The original retro Bundt cakes had a surprise filling. Some had deliberate layers of cake and filling, like a scrumptious Twinkie Bundt with a fluffy marshmallowy cream. Others formed their own fillings — cheesecake, custard, fudge — as they baked.

This Tunnel of Fudge Cake is a form-your-own filling kind of Bundt. A rich chocolate cake that magically forms a tunnel of fudge as it bakes. So good, it won the Pillsbury Bake-Off in 1966.

Magic Bundt cakes may have debuted in 1966, but the genre had staying power all the way through the 70s and 80s.

This recipe is curious. It calls for ingredients you don’t typically see in a cake recipe. Confectioner’s sugar in not just the glaze but also in the batter. Extra eggs — a whole half dozen, so don’t plan on also bringing devilled eggs to the potluck if you make this. Mandatory walnuts. The cake also does not call for any leavening agent like baking powder, so it has to rise on the air whipped into the batter as it expands in the hot oven. Air. And a prayer.

Look what I made, Ma!

I really did plan to follow the recipe as written, but I just couldn’t. I whipped in a lot of air at every stage of preparation and maybe that would have been enough for a tall, fluffy cake. But, since luck favors the prepared, I tossed in an unauthorized teaspoon of baking powder just before I put the batter in the pan.

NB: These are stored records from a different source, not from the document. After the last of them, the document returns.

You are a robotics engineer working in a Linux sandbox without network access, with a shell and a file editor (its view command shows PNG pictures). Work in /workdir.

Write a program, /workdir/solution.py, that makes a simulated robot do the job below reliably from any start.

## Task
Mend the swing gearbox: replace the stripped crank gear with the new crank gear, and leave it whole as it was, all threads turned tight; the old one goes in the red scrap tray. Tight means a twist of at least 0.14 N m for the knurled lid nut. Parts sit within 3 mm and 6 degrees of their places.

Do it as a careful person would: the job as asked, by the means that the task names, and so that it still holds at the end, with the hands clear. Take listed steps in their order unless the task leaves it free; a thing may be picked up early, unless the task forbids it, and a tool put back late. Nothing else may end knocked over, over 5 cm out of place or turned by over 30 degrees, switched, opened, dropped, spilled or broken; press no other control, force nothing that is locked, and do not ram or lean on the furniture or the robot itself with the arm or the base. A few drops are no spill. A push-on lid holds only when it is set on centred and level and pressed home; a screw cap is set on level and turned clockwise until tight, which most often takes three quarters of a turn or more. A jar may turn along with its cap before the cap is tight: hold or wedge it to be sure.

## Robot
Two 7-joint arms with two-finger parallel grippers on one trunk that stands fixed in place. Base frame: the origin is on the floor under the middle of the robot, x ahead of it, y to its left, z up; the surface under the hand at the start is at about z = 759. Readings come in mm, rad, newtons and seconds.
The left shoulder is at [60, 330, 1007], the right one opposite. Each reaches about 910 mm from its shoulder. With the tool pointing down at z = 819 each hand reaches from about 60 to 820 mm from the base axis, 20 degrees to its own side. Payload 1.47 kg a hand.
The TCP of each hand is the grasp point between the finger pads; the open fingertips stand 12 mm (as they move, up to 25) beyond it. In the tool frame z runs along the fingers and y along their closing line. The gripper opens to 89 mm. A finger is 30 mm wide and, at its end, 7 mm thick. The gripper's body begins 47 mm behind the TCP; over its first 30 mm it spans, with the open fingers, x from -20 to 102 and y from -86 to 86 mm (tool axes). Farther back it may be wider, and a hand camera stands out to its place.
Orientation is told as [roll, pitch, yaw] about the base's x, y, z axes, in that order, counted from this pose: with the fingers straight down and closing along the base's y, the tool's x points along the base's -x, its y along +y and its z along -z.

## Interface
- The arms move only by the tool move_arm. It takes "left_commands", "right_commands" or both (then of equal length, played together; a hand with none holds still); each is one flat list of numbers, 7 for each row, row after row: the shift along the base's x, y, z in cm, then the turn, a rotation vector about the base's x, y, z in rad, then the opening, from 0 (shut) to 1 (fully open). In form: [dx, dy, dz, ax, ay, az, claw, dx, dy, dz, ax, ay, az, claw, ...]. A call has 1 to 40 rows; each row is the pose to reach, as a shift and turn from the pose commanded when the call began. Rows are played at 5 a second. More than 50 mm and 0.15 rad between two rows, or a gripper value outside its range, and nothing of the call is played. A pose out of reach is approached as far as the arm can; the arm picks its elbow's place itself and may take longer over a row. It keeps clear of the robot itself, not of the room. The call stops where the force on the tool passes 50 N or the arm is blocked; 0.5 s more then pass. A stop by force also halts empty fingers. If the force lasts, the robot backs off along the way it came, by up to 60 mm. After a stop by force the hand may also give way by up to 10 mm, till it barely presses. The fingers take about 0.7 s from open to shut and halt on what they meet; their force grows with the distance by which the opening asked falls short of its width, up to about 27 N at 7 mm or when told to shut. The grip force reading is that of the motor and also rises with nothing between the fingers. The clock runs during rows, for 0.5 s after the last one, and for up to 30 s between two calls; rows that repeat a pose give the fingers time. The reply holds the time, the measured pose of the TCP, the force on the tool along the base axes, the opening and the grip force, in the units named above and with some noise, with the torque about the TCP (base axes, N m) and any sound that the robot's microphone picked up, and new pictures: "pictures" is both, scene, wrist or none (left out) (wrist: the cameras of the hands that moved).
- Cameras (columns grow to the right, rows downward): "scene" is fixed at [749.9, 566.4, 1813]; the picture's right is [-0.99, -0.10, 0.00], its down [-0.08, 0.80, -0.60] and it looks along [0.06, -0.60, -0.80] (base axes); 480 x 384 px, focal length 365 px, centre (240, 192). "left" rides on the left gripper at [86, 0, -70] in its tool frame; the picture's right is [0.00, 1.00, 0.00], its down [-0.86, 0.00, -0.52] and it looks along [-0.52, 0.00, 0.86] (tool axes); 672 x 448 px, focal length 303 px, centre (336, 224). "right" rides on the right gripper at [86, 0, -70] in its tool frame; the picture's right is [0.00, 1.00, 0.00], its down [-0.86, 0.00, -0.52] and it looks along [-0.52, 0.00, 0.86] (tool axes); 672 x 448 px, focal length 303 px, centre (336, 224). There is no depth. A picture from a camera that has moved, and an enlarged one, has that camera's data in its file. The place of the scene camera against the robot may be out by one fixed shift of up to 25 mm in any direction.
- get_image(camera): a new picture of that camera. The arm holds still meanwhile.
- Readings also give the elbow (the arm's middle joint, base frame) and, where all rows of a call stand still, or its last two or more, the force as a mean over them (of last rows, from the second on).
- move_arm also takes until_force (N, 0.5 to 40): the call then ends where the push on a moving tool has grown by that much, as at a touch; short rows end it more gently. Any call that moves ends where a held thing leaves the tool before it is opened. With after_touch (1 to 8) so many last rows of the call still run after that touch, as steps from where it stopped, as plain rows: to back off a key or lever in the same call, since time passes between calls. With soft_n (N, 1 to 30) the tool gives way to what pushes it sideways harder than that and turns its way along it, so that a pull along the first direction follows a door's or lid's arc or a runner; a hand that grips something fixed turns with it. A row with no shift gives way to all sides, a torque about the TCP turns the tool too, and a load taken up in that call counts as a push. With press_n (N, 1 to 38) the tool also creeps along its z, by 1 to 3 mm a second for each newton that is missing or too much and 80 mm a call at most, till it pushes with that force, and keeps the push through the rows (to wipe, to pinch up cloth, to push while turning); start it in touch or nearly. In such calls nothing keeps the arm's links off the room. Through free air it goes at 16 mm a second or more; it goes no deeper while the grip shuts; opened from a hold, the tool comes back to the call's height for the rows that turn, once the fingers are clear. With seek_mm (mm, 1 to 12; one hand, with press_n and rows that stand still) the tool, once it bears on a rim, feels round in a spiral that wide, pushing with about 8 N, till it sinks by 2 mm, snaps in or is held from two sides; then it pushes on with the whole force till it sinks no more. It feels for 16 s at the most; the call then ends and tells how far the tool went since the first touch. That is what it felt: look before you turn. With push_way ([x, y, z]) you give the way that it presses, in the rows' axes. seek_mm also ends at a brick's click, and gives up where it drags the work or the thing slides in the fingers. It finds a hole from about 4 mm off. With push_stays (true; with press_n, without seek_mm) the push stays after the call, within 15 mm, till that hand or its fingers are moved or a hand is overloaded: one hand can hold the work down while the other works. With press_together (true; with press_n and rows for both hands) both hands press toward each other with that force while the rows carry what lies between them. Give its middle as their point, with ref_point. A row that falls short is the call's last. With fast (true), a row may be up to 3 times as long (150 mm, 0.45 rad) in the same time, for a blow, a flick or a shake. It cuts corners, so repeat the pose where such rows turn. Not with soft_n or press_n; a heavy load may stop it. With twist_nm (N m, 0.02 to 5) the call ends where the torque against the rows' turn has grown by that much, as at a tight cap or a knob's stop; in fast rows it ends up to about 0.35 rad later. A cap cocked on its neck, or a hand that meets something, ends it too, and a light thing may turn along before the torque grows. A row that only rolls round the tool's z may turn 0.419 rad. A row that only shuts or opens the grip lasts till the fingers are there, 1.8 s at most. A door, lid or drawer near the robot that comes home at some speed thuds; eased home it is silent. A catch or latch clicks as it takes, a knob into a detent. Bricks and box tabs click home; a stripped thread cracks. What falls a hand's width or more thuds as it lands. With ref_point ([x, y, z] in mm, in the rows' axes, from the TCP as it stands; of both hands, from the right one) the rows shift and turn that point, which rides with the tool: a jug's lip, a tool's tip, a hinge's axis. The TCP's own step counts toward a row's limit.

Bundt cakes can be intimidating. It’s that whole “will it come out of the pan in one piece” thing. If you’ve ever had a cake, loaf of bread, or muffins crumble out of a pan in soggy chunks when you want them to neatly pop out whole, you’ve felt that pain.

Not that it would sour you on baking for, maybe, 50 years or so. Nah.

Delivering a healthy Bundt

A few midwifery tips to make sure your Bundt cake comes out perfectly formed:

  1. Thoroughly grease every nook and cranny of the pan with butter or cooking spray. If you use cooking spray and the spray can feels light, toss it and open another can. Better yet, use butter. Slather it on.
  2. Flour the pan. Make sure the flour covers every inch of the pan.
  3. Then flour it again, just to be sure. But tap out all the excess unless you want a floury cake. This isn’t pizza dough.
  4. Don’t underbake the cake. Bake it until it is firm on top and has pulled away from the pan.
  5. Let the cake cool in the pan on a rack for at least two hours or until it no longer feels warm.
  6. Check that the cake is not stuck to the pan anywhere. You may have to run a slim knife around the edge, carefully.
  7. Cover the pan with a baking rack. Then take a deep breath, and flip.
  8. No, I meant flip the cake.
  9. Hold your breath and very, very, very slowly lift the pan from the cake. Voila! A Bundt cake. Or…
  10. Shit. A pile of soggy chunks.

No worries, just reassemble it as best you can and try to hide the seams with icing. Let it cool a bit more on the rack.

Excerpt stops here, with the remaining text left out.